Most banks, building societies and credit unions in the UK are backed by the Financial Services Compensation Scheme (FSCS). This means that if they fail, the FSCS will automatically pay compensation up to £85,000 on an individual account and £170,000 on a joint account.
Most banks in the UK will offer a range of products such as:
Current account: a day-to-day account that comes with a debit card you can use to buy things. Not all cards are physical now. Some accounts offer digital cards as standard and there’s a charge to receive a physical debit card. You can have your salary paid into a current account and use it to send money to other people or pay bills. Your debit card will come with a PIN or will have a contactless feature which you can tap to make payments. You can also add your debit card to your digital wallet.
Overdraft: some current accounts allow you to spend more money than you have in your current account. You can have a set limit on what you’re allowed to spend over your account balance. This will incur interest until you pay it back.
Savings account: there are several types of savings account in the UK. There are accounts that reward you for regular saving and also ISAs. ISAs allow you to reduce the amount of tax you pay on any interest earned. Eligibility criteria apply.
Credit card: a way of borrowing money up to a certain limit, where you make regular repayments on any money you owe. If you carry a debt from month to month, you'll be charged interest on the money you owe. You’ll get a physical credit card which can be used either via contactless or PIN. You can add your credit card to your digital wallet.
Mortgage: a long-term loan where you borrow a lump sum to buy a property and make regular repayments, paying interest on the amount owed. Mortgages are secured against your property, so bear in mind, your home may be repossessed if you can't meet your payments.
Personal loan: this type of loan could be for something like buying a car or improving your home. As with a mortgage, you borrow a lump sum and make regular repayments, paying interest on the amount owed. Personal loans are usually paid off over a shorter term than a mortgage.
UK banks also offer different ways to access your accounts:
Beyond the different banking products, there are some different labels and names you'll see and hear.

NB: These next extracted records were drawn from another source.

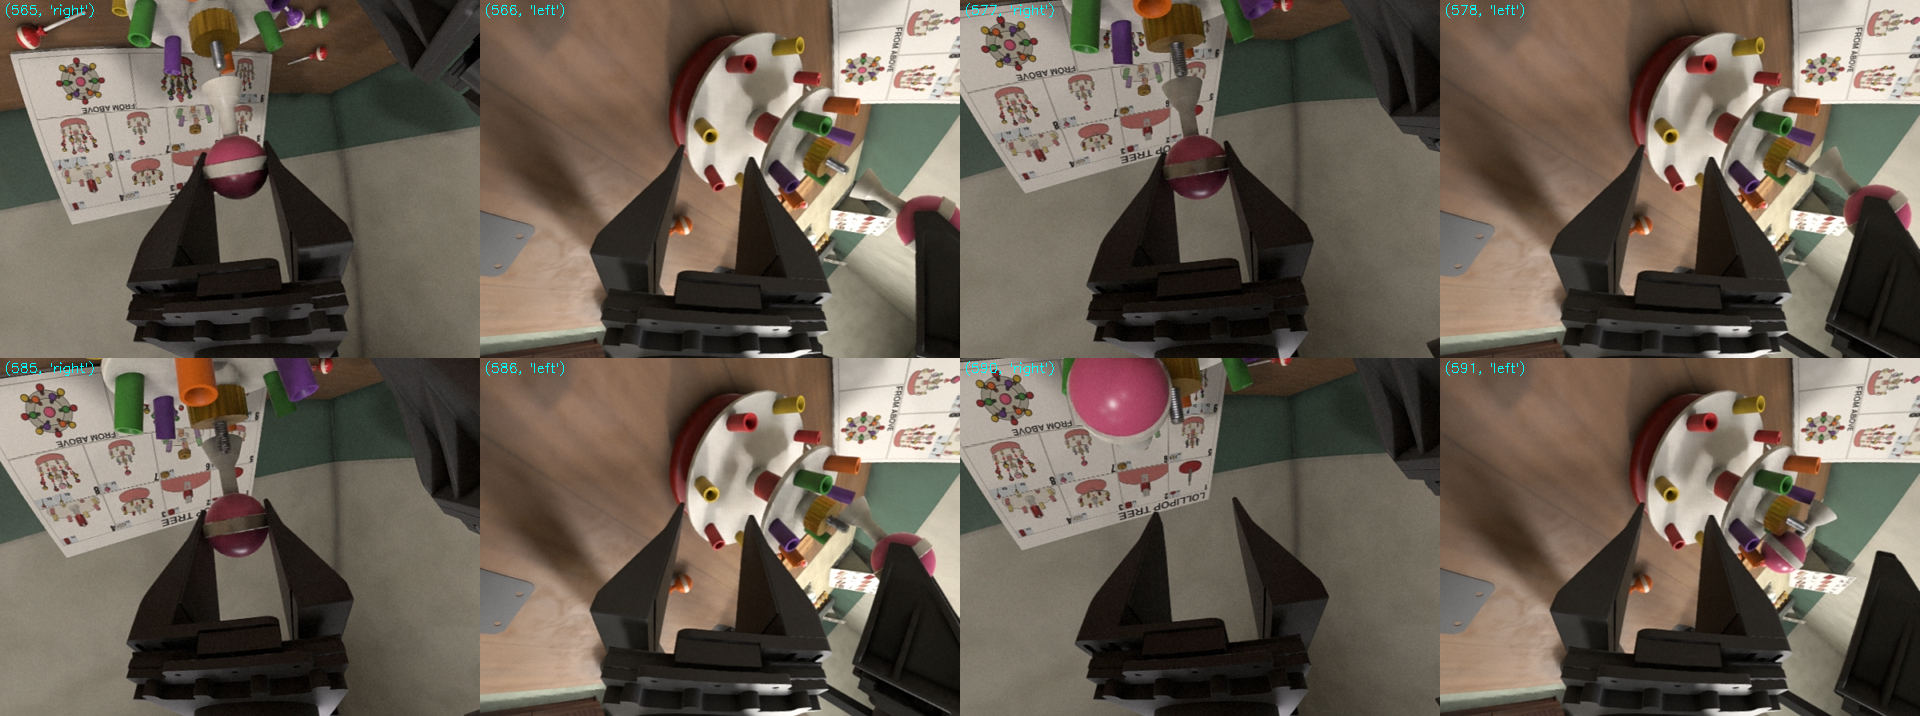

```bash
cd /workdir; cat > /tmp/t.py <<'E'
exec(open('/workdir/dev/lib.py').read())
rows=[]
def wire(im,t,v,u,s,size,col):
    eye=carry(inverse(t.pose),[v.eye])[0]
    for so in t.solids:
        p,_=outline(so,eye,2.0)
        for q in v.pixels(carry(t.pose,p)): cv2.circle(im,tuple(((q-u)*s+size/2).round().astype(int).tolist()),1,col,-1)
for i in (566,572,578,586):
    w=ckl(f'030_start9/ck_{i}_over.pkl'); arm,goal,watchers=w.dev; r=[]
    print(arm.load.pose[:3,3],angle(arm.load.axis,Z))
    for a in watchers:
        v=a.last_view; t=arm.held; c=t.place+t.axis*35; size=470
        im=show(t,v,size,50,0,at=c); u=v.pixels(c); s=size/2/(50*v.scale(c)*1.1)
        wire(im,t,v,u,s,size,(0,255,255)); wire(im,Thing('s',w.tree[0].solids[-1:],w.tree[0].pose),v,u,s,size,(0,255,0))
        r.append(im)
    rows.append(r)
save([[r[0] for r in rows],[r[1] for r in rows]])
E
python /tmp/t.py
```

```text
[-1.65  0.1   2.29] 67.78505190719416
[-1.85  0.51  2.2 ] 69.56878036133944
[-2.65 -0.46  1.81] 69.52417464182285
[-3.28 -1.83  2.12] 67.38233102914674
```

Account number: a unique number given to your bank account.
AER: the annual equivalent rate (AER) is the way banks show the potential interest earnings on a savings account or investment product over the course of a year. AER shows what you would earn over a year if you put money into an account and kept it there.
APR: the annual percentage rate (APR) is the way lenders show the potential cost of borrowing money over a year on credit cards and loans. It takes into account interest, as well as other charges you'd have to pay such as an annual fee. This is done in a standardised way across banks to allow you to compare the cost of products from different lenders.
BIC: this stands for Business Identifier Code. It's a number that identifies your bank and is needed if you want to send or receive automated international payments. It’s also sometimes called a SWIFT code.
Cash machine: you can use cash machines to withdraw money from your current account and check your balance. They’re also known as ATMs (automated teller machines).
Direct Debit: this is used to make regular payments from your bank account to another account (such as an electricity provider). Unlike a standing order, the payee can change the amount paid by a Direct Debit, but they have to give you notice of this.
IBAN: this stands for International Bank Account Number. It identifies accounts held at any bank in any country or region. You may need it if you want to send or receive automated foreign currency payments.
National Insurance: for the 2023/2024 tax year, if you’re over 16 and earn more than £242 a week from your employer or £6,725 a year if you’re self-employed, you’ll need to pay National Insurance (NI). This goes towards welfare benefits such as the State Pension, maternity pay and the Jobseeker’s Allowance.
Sort code: this is a 6-digit code that identifies your bank branch.
Standing order: a regular payment you make from your bank account. You might set up a standing order for a monthly charity donation or for other regular payments to friends and family.